Sebab dukacitamu itu adalah menurut kehendak Allah, sehingga kamu sedikit pun tidak dirugikan karena kami. Sebab dukacita menurut kehendak Allah menghasilkan pertobatan yang membawa keselamatan dan tidak akan disesalkan, tetapi dukacita yang dari dunia ini menghasilkan kematian.
(2 Korintus 7:9b-10)

1 comment:

  1. Suka deh dengan artikelnya. Masalahku adalah tentang Pengakuan Diri, Penerimaan dan yg lain2. Ini adalah akar masalahnya. Merasa kurang mendapat kasih sayang, perasaan Tertolak, tidak dikasihi, tidak diinginkan menumbuhkan selain perasaan Tidak Percaya Diri juga merasa diriku Rendah, Tidak Berharga.

    Seiring banyaknya masalah, proses hidup yang Tuhan ijinkan terjadi (kebanyakan tentang KEpahitan, sifat pemberontakan, ketidakmampuan berhubungan sosial dgn orangtua, anggota keluarga, teman kantor,dll )Btw Saya 33 tahun sekarang haha...(lama bener ya), akhirnya Saya sadar sumber masalahnya adalah Saya sendiri.
    Saya belum Berdamai dengan Diri saya atas semua yang terjadi dgn Hidup saya.
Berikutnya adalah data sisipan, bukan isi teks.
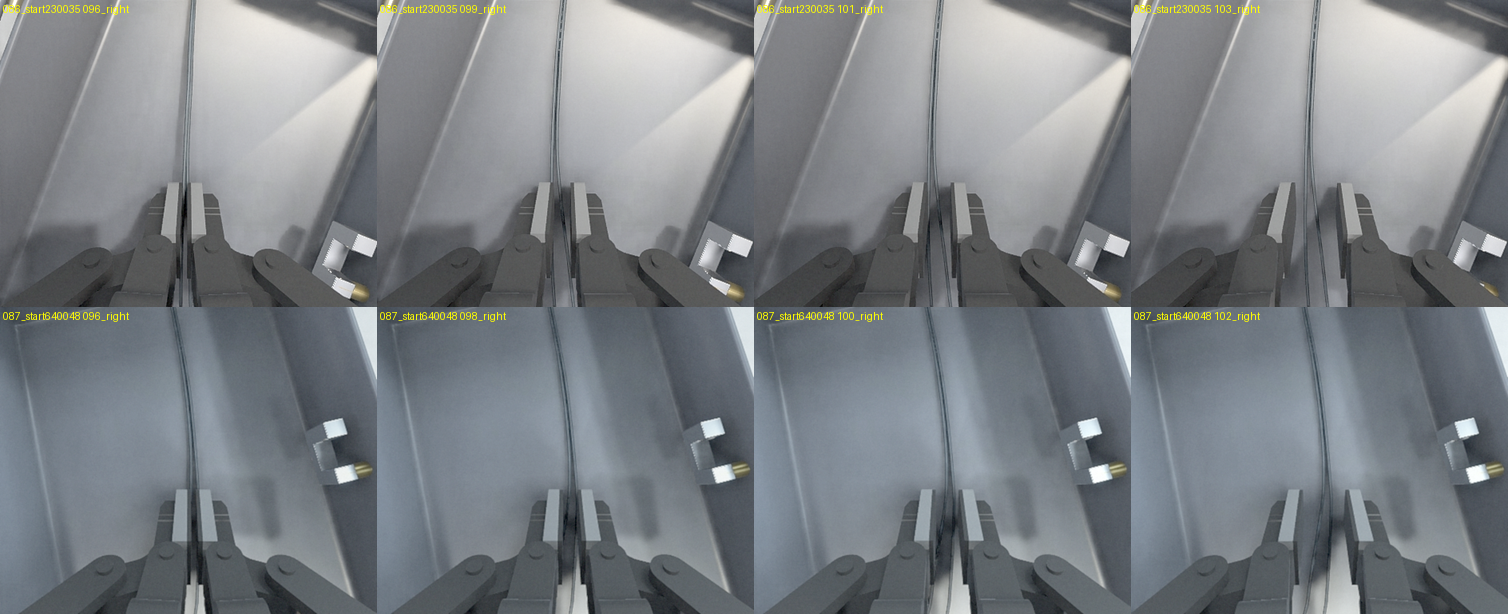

Dan yg terutama saya belum berdamai dengan Tuhan, mengakui bahwa dalam semua Jalan2 Hidup yg Tuyan ijinkan terjadi dalam hidup saya Baik adanya dan dalam Kendali Tuuan.

    Proses yg sulit memang, karena berarti saya harus membuang keEgoan saya utk bertanya "KENAPA SAYA TUHAN?". Saya jg harus membuang Semua Kemarahan, kecemburuan saya akan jalan2 hidup saudara2 atau teman2 saya yang saya rasa jalan2 hidup mereka begitu Indah, MUDAH, begitu dikasihi oleh keluarga mereka dan sepertinya jg oleh Tuhan.

    He..he, kepanjangan ya. mudah2an ga bosan bacanya.